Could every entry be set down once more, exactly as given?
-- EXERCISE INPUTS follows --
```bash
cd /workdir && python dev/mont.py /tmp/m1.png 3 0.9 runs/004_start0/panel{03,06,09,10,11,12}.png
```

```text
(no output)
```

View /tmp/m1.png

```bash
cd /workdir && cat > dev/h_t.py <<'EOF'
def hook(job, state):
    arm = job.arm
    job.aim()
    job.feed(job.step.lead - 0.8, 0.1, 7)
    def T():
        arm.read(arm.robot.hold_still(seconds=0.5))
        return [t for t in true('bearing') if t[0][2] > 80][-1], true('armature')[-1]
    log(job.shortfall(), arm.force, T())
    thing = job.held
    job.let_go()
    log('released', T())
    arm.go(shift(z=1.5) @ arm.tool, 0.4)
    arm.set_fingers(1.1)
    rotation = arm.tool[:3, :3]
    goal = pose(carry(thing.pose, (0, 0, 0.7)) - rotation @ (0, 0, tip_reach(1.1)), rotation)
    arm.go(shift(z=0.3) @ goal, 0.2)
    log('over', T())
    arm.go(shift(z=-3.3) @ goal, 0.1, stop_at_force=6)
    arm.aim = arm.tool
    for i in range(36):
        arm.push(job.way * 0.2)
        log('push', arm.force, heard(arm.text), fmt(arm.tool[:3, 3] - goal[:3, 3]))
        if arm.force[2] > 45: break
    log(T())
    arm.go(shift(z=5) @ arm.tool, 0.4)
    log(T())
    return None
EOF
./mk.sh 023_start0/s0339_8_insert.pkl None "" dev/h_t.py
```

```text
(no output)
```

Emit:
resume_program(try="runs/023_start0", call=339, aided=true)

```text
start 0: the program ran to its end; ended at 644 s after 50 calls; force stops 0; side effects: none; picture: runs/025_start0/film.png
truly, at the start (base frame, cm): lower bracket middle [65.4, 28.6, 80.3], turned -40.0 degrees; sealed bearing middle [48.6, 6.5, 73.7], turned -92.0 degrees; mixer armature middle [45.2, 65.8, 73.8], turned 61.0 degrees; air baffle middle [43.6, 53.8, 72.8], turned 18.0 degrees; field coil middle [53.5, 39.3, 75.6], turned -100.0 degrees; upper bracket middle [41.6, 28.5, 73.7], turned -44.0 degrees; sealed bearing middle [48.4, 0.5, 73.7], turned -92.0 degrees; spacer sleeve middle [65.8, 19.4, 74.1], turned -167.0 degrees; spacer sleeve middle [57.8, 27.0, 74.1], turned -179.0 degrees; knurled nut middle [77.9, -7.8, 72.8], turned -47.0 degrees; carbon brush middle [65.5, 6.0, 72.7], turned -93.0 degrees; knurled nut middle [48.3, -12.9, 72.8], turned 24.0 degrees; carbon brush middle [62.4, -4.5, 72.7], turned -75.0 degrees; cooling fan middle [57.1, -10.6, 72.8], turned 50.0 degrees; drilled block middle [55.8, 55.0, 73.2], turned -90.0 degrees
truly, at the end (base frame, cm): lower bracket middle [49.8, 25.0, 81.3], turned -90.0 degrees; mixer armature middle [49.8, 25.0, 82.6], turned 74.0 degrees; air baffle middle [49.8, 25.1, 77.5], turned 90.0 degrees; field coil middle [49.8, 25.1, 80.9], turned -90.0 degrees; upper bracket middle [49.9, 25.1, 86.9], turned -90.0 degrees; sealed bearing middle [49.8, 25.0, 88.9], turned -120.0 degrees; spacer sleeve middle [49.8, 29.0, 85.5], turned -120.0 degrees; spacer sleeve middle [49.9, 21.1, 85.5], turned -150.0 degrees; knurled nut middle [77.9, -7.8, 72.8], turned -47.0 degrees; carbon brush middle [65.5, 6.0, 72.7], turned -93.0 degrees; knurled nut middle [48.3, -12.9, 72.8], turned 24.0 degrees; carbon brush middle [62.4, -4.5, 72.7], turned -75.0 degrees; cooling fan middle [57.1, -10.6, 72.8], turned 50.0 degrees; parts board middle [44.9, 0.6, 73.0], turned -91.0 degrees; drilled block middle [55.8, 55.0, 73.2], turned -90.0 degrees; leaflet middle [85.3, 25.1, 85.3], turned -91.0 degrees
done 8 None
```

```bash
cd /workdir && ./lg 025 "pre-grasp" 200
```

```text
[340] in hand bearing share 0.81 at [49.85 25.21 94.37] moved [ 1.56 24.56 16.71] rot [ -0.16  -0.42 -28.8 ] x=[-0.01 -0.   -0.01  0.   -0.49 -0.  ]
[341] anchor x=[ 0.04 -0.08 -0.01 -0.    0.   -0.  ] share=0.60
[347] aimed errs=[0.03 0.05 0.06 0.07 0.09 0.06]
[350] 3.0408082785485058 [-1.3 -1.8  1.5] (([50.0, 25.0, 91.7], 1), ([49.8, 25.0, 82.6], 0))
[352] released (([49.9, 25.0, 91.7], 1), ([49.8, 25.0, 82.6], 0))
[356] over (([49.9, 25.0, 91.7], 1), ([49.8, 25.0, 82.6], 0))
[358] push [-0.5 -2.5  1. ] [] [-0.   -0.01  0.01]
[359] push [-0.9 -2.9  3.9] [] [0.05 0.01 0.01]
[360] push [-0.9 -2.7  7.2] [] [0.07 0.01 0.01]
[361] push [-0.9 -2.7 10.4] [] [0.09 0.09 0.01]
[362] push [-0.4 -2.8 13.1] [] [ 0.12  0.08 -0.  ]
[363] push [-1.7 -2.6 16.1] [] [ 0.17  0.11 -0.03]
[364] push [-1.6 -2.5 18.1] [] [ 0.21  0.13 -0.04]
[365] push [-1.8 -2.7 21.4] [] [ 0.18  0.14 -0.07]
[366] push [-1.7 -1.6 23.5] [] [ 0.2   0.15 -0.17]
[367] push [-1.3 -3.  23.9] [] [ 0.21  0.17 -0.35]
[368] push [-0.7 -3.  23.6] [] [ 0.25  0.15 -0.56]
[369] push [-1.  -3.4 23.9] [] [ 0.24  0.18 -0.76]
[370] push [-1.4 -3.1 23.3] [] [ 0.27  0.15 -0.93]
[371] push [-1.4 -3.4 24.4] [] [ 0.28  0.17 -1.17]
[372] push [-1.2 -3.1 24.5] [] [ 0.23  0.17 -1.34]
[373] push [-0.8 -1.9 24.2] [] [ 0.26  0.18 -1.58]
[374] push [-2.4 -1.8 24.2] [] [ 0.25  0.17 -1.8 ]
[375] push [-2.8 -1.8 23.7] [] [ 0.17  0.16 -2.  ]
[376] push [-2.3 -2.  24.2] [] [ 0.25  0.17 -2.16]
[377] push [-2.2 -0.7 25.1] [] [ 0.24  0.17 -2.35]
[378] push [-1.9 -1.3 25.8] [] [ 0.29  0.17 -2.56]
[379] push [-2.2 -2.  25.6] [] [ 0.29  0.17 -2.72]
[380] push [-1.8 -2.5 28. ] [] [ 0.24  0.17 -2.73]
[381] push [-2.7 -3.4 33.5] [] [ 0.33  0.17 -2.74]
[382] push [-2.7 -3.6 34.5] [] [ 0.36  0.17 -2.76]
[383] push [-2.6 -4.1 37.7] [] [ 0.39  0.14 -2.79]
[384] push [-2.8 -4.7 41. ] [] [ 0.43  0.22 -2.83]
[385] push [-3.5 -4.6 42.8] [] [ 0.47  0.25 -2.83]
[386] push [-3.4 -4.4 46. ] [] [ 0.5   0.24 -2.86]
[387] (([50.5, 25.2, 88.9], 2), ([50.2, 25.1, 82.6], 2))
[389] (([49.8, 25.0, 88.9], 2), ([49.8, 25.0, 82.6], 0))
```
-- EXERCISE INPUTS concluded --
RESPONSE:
```bash
cd /workdir && python dev/mont.py /tmp/m1.png 3 0.9 runs/004_start0/panel{03,06,09,10,11,12}.png
```

```text
(no output)
```

View /tmp/m1.png

```bash
cd /workdir && cat > dev/h_t.py <<'EOF'
def hook(job, state):
    arm = job.arm
    job.aim()
    job.feed(job.step.lead - 0.8, 0.1, 7)
    def T():
        arm.read(arm.robot.hold_still(seconds=0.5))
        return [t for t in true('bearing') if t[0][2] > 80][-1], true('armature')[-1]
    log(job.shortfall(), arm.force, T())
    thing = job.held
    job.let_go()
    log('released', T())
    arm.go(shift(z=1.5) @ arm.tool, 0.4)
    arm.set_fingers(1.1)
    rotation = arm.tool[:3, :3]
    goal = pose(carry(thing.pose, (0, 0, 0.7)) - rotation @ (0, 0, tip_reach(1.1)), rotation)
    arm.go(shift(z=0.3) @ goal, 0.2)
    log('over', T())
    arm.go(shift(z=-3.3) @ goal, 0.1, stop_at_force=6)
    arm.aim = arm.tool
    for i in range(36):
        arm.push(job.way * 0.2)
        log('push', arm.force, heard(arm.text), fmt(arm.tool[:3, 3] - goal[:3, 3]))
        if arm.force[2] > 45: break
    log(T())
    arm.go(shift(z=5) @ arm.tool, 0.4)
    log(T())
    return None
EOF
./mk.sh 023_start0/s0339_8_insert.pkl None "" dev/h_t.py
```

```text
(no output)
```

Emit:
resume_program(try="runs/023_start0", call=339, aided=true)

```text
start 0: the program ran to its end; ended at 644 s after 50 calls; force stops 0; side effects: none; picture: runs/025_start0/film.png
truly, at the start (base frame, cm): lower bracket middle [65.4, 28.6, 80.3], turned -40.0 degrees; sealed bearing middle [48.6, 6.5, 73.7], turned -92.0 degrees; mixer armature middle [45.2, 65.8, 73.8], turned 61.0 degrees; air baffle middle [43.6, 53.8, 72.8], turned 18.0 degrees; field coil middle [53.5, 39.3, 75.6], turned -100.0 degrees; upper bracket middle [41.6, 28.5, 73.7], turned -44.0 degrees; sealed bearing middle [48.4, 0.5, 73.7], turned -92.0 degrees; spacer sleeve middle [65.8, 19.4, 74.1], turned -167.0 degrees; spacer sleeve middle [57.8, 27.0, 74.1], turned -179.0 degrees; knurled nut middle [77.9, -7.8, 72.8], turned -47.0 degrees; carbon brush middle [65.5, 6.0, 72.7], turned -93.0 degrees; knurled nut middle [48.3, -12.9, 72.8], turned 24.0 degrees; carbon brush middle [62.4, -4.5, 72.7], turned -75.0 degrees; cooling fan middle [57.1, -10.6, 72.8], turned 50.0 degrees; drilled block middle [55.8, 55.0, 73.2], turned -90.0 degrees
truly, at the end (base frame, cm): lower bracket middle [49.8, 25.0, 81.3], turned -90.0 degrees; mixer armature middle [49.8, 25.0, 82.6], turned 74.0 degrees; air baffle middle [49.8, 25.1, 77.5], turned 90.0 degrees; field coil middle [49.8, 25.1, 80.9], turned -90.0 degrees; upper bracket middle [49.9, 25.1, 86.9], turned -90.0 degrees; sealed bearing middle [49.8, 25.0, 88.9], turned -120.0 degrees; spacer sleeve middle [49.8, 29.0, 85.5], turned -120.0 degrees; spacer sleeve middle [49.9, 21.1, 85.5], turned -150.0 degrees; knurled nut middle [77.9, -7.8, 72.8], turned -47.0 degrees; carbon brush middle [65.5, 6.0, 72.7], turned -93.0 degrees; knurled nut middle [48.3, -12.9, 72.8], turned 24.0 degrees; carbon brush middle [62.4, -4.5, 72.7], turned -75.0 degrees; cooling fan middle [57.1, -10.6, 72.8], turned 50.0 degrees; parts board middle [44.9, 0.6, 73.0], turned -91.0 degrees; drilled block middle [55.8, 55.0, 73.2], turned -90.0 degrees; leaflet middle [85.3, 25.1, 85.3], turned -91.0 degrees
done 8 None
```

```bash
cd /workdir && ./lg 025 "pre-grasp" 200
```

```text
[340] in hand bearing share 0.81 at [49.85 25.21 94.37] moved [ 1.56 24.56 16.71] rot [ -0.16  -0.42 -28.8 ] x=[-0.01 -0.   -0.01  0.   -0.49 -0.  ]
[341] anchor x=[ 0.04 -0.08 -0.01 -0.    0.   -0.  ] share=0.60
[347] aimed errs=[0.03 0.05 0.06 0.07 0.09 0.06]
[350] 3.0408082785485058 [-1.3 -1.8  1.5] (([50.0, 25.0, 91.7], 1), ([49.8, 25.0, 82.6], 0))
[352] released (([49.9, 25.0, 91.7], 1), ([49.8, 25.0, 82.6], 0))
[356] over (([49.9, 25.0, 91.7], 1), ([49.8, 25.0, 82.6], 0))
[358] push [-0.5 -2.5  1. ] [] [-0.   -0.01  0.01]
[359] push [-0.9 -2.9  3.9] [] [0.05 0.01 0.01]
[360] push [-0.9 -2.7  7.2] [] [0.07 0.01 0.01]
[361] push [-0.9 -2.7 10.4] [] [0.09 0.09 0.01]
[362] push [-0.4 -2.8 13.1] [] [ 0.12  0.08 -0.  ]
[363] push [-1.7 -2.6 16.1] [] [ 0.17  0.11 -0.03]
[364] push [-1.6 -2.5 18.1] [] [ 0.21  0.13 -0.04]
[365] push [-1.8 -2.7 21.4] [] [ 0.18  0.14 -0.07]
[366] push [-1.7 -1.6 23.5] [] [ 0.2   0.15 -0.17]
[367] push [-1.3 -3.  23.9] [] [ 0.21  0.17 -0.35]
[368] push [-0.7 -3.  23.6] [] [ 0.25  0.15 -0.56]
[369] push [-1.  -3.4 23.9] [] [ 0.24  0.18 -0.76]
[370] push [-1.4 -3.1 23.3] [] [ 0.27  0.15 -0.93]
[371] push [-1.4 -3.4 24.4] [] [ 0.28  0.17 -1.17]
[372] push [-1.2 -3.1 24.5] [] [ 0.23  0.17 -1.34]
[373] push [-0.8 -1.9 24.2] [] [ 0.26  0.18 -1.58]
[374] push [-2.4 -1.8 24.2] [] [ 0.25  0.17 -1.8 ]
[375] push [-2.8 -1.8 23.7] [] [ 0.17  0.16 -2.  ]
[376] push [-2.3 -2.  24.2] [] [ 0.25  0.17 -2.16]
[377] push [-2.2 -0.7 25.1] [] [ 0.24  0.17 -2.35]
[378] push [-1.9 -1.3 25.8] [] [ 0.29  0.17 -2.56]
[379] push [-2.2 -2.  25.6] [] [ 0.29  0.17 -2.72]
[380] push [-1.8 -2.5 28. ] [] [ 0.24  0.17 -2.73]
[381] push [-2.7 -3.4 33.5] [] [ 0.33  0.17 -2.74]
[382] push [-2.7 -3.6 34.5] [] [ 0.36  0.17 -2.76]
[383] push [-2.6 -4.1 37.7] [] [ 0.39  0.14 -2.79]
[384] push [-2.8 -4.7 41. ] [] [ 0.43  0.22 -2.83]
[385] push [-3.5 -4.6 42.8] [] [ 0.47  0.25 -2.83]
[386] push [-3.4 -4.4 46. ] [] [ 0.5   0.24 -2.86]
[387] (([50.5, 25.2, 88.9], 2), ([50.2, 25.1, 82.6], 2))
[389] (([49.8, 25.0, 88.9], 2), ([49.8, 25.0, 82.6], 0))
```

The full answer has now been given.